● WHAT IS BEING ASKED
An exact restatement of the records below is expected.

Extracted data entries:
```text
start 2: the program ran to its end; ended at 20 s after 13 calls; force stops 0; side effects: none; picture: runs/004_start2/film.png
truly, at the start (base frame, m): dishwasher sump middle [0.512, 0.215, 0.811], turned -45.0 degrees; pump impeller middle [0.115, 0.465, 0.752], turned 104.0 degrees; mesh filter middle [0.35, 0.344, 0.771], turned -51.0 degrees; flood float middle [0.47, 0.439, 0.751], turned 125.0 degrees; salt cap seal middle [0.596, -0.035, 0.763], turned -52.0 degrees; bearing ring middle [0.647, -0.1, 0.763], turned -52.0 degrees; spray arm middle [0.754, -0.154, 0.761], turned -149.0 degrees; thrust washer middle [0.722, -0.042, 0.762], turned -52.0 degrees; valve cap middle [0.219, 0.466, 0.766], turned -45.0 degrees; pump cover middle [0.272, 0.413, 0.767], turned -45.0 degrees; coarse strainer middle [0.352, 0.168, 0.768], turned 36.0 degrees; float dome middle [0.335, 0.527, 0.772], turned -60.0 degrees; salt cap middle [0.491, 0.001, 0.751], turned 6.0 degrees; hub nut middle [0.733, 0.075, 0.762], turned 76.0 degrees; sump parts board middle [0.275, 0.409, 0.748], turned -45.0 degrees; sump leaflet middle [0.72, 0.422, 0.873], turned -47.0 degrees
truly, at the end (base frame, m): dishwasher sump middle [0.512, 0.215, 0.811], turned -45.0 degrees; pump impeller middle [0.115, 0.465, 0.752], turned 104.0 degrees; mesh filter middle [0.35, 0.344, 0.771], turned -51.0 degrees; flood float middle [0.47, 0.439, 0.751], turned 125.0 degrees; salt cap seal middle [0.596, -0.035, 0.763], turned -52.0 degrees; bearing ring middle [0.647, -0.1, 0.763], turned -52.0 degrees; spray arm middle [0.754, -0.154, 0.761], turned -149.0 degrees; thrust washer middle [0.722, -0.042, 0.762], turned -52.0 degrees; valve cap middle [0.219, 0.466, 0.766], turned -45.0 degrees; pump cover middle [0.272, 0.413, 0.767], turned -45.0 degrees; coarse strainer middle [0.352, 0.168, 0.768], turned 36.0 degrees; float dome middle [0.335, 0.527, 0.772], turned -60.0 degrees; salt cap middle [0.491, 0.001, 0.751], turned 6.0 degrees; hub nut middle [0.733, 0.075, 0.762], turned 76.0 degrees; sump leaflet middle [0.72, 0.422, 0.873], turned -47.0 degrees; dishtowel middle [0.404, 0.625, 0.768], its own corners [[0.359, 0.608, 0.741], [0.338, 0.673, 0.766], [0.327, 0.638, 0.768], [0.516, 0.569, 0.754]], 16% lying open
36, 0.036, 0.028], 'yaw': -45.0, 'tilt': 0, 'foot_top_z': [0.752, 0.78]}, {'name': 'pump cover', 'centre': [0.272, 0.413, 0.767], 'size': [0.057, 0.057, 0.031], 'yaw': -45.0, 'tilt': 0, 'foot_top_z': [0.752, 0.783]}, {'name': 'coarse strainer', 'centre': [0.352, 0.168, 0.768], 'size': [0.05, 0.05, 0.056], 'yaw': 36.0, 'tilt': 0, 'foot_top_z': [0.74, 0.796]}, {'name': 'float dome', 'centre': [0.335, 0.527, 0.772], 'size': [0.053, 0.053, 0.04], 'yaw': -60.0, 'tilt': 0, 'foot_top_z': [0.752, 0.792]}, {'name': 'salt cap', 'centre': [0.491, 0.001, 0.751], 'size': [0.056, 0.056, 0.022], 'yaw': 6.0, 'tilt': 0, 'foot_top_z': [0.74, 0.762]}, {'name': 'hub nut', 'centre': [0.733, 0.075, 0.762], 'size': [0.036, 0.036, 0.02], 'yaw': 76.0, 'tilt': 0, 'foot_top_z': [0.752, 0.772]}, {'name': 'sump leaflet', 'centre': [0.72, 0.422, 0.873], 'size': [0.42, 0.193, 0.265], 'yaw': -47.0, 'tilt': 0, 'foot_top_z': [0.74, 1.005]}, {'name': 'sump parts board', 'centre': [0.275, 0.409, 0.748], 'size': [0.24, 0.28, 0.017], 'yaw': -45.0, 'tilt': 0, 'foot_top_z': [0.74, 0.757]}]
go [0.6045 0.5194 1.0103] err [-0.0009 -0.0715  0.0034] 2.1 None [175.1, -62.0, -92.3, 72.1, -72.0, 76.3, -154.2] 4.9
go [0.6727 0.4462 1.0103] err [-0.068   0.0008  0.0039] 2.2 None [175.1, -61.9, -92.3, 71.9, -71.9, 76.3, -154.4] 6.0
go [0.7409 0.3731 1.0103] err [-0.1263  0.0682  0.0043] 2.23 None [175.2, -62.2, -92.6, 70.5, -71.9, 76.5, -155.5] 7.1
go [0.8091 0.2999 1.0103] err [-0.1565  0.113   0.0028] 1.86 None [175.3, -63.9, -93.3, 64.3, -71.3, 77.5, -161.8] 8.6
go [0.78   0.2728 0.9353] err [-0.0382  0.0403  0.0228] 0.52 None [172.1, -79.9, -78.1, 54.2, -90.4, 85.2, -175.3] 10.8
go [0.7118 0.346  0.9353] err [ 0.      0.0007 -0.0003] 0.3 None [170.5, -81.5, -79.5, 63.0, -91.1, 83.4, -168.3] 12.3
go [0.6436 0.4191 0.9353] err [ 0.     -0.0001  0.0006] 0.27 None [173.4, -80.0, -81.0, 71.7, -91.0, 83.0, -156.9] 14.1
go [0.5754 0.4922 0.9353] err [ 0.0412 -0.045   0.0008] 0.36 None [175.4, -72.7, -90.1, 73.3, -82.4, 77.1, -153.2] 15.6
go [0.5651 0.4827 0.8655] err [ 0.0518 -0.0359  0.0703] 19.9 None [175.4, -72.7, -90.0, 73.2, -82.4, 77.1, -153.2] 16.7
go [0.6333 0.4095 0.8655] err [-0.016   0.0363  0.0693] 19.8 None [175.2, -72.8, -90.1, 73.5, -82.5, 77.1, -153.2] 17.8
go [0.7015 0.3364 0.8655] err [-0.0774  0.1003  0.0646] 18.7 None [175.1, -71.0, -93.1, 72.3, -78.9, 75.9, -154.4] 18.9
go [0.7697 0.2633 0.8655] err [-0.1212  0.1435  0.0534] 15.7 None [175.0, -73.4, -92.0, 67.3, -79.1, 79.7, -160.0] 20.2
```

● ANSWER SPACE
```text
start 2: the program ran to its end; ended at 20 s after 13 calls; force stops 0; side effects: none; picture: runs/004_start2/film.png
truly, at the start (base frame, m): dishwasher sump middle [0.512, 0.215, 0.811], turned -45.0 degrees; pump impeller middle [0.115, 0.465, 0.752], turned 104.0 degrees; mesh filter middle [0.35, 0.344, 0.771], turned -51.0 degrees; flood float middle [0.47, 0.439, 0.751], turned 125.0 degrees; salt cap seal middle [0.596, -0.035, 0.763], turned -52.0 degrees; bearing ring middle [0.647, -0.1, 0.763], turned -52.0 degrees; spray arm middle [0.754, -0.154, 0.761], turned -149.0 degrees; thrust washer middle [0.722, -0.042, 0.762], turned -52.0 degrees; valve cap middle [0.219, 0.466, 0.766], turned -45.0 degrees; pump cover middle [0.272, 0.413, 0.767], turned -45.0 degrees; coarse strainer middle [0.352, 0.168, 0.768], turned 36.0 degrees; float dome middle [0.335, 0.527, 0.772], turned -60.0 degrees; salt cap middle [0.491, 0.001, 0.751], turned 6.0 degrees; hub nut middle [0.733, 0.075, 0.762], turned 76.0 degrees; sump parts board middle [0.275, 0.409, 0.748], turned -45.0 degrees; sump leaflet middle [0.72, 0.422, 0.873], turned -47.0 degrees
truly, at the end (base frame, m): dishwasher sump middle [0.512, 0.215, 0.811], turned -45.0 degrees; pump impeller middle [0.115, 0.465, 0.752], turned 104.0 degrees; mesh filter middle [0.35, 0.344, 0.771], turned -51.0 degrees; flood float middle [0.47, 0.439, 0.751], turned 125.0 degrees; salt cap seal middle [0.596, -0.035, 0.763], turned -52.0 degrees; bearing ring middle [0.647, -0.1, 0.763], turned -52.0 degrees; spray arm middle [0.754, -0.154, 0.761], turned -149.0 degrees; thrust washer middle [0.722, -0.042, 0.762], turned -52.0 degrees; valve cap middle [0.219, 0.466, 0.766], turned -45.0 degrees; pump cover middle [0.272, 0.413, 0.767], turned -45.0 degrees; coarse strainer middle [0.352, 0.168, 0.768], turned 36.0 degrees; float dome middle [0.335, 0.527, 0.772], turned -60.0 degrees; salt cap middle [0.491, 0.001, 0.751], turned 6.0 degrees; hub nut middle [0.733, 0.075, 0.762], turned 76.0 degrees; sump leaflet middle [0.72, 0.422, 0.873], turned -47.0 degrees; dishtowel middle [0.404, 0.625, 0.768], its own corners [[0.359, 0.608, 0.741], [0.338, 0.673, 0.766], [0.327, 0.638, 0.768], [0.516, 0.569, 0.754]], 16% lying open
36, 0.036, 0.028], 'yaw': -45.0, 'tilt': 0, 'foot_top_z': [0.752, 0.78]}, {'name': 'pump cover', 'centre': [0.272, 0.413, 0.767], 'size': [0.057, 0.057, 0.031], 'yaw': -45.0, 'tilt': 0, 'foot_top_z': [0.752, 0.783]}, {'name': 'coarse strainer', 'centre': [0.352, 0.168, 0.768], 'size': [0.05, 0.05, 0.056], 'yaw': 36.0, 'tilt': 0, 'foot_top_z': [0.74, 0.796]}, {'name': 'float dome', 'centre': [0.335, 0.527, 0.772], 'size': [0.053, 0.053, 0.04], 'yaw': -60.0, 'tilt': 0, 'foot_top_z': [0.752, 0.792]}, {'name': 'salt cap', 'centre': [0.491, 0.001, 0.751], 'size': [0.056, 0.056, 0.022], 'yaw': 6.0, 'tilt': 0, 'foot_top_z': [0.74, 0.762]}, {'name': 'hub nut', 'centre': [0.733, 0.075, 0.762], 'size': [0.036, 0.036, 0.02], 'yaw': 76.0, 'tilt': 0, 'foot_top_z': [0.752, 0.772]}, {'name': 'sump leaflet', 'centre': [0.72, 0.422, 0.873], 'size': [0.42, 0.193, 0.265], 'yaw': -47.0, 'tilt': 0, 'foot_top_z': [0.74, 1.005]}, {'name': 'sump parts board', 'centre': [0.275, 0.409, 0.748], 'size': [0.24, 0.28, 0.017], 'yaw': -45.0, 'tilt': 0, 'foot_top_z': [0.74, 0.757]}]
go [0.6045 0.5194 1.0103] err [-0.0009 -0.0715  0.0034] 2.1 None [175.1, -62.0, -92.3, 72.1, -72.0, 76.3, -154.2] 4.9
go [0.6727 0.4462 1.0103] err [-0.068   0.0008  0.0039] 2.2 None [175.1, -61.9, -92.3, 71.9, -71.9, 76.3, -154.4] 6.0
go [0.7409 0.3731 1.0103] err [-0.1263  0.0682  0.0043] 2.23 None [175.2, -62.2, -92.6, 70.5, -71.9, 76.5, -155.5] 7.1
go [0.8091 0.2999 1.0103] err [-0.1565  0.113   0.0028] 1.86 None [175.3, -63.9, -93.3, 64.3, -71.3, 77.5, -161.8] 8.6
go [0.78   0.2728 0.9353] err [-0.0382  0.0403  0.0228] 0.52 None [172.1, -79.9, -78.1, 54.2, -90.4, 85.2, -175.3] 10.8
go [0.7118 0.346  0.9353] err [ 0.      0.0007 -0.0003] 0.3 None [170.5, -81.5, -79.5, 63.0, -91.1, 83.4, -168.3] 12.3
go [0.6436 0.4191 0.9353] err [ 0.     -0.0001  0.0006] 0.27 None [173.4, -80.0, -81.0, 71.7, -91.0, 83.0, -156.9] 14.1
go [0.5754 0.4922 0.9353] err [ 0.0412 -0.045   0.0008] 0.36 None [175.4, -72.7, -90.1, 73.3, -82.4, 77.1, -153.2] 15.6
go [0.5651 0.4827 0.8655] err [ 0.0518 -0.0359  0.0703] 19.9 None [175.4, -72.7, -90.0, 73.2, -82.4, 77.1, -153.2] 16.7
go [0.6333 0.4095 0.8655] err [-0.016   0.0363  0.0693] 19.8 None [175.2, -72.8, -90.1, 73.5, -82.5, 77.1, -153.2] 17.8
go [0.7015 0.3364 0.8655] err [-0.0774  0.1003  0.0646] 18.7 None [175.1, -71.0, -93.1, 72.3, -78.9, 75.9, -154.4] 18.9
go [0.7697 0.2633 0.8655] err [-0.1212  0.1435  0.0534] 15.7 None [175.0, -73.4, -92.0, 67.3, -79.1, 79.7, -160.0] 20.2
```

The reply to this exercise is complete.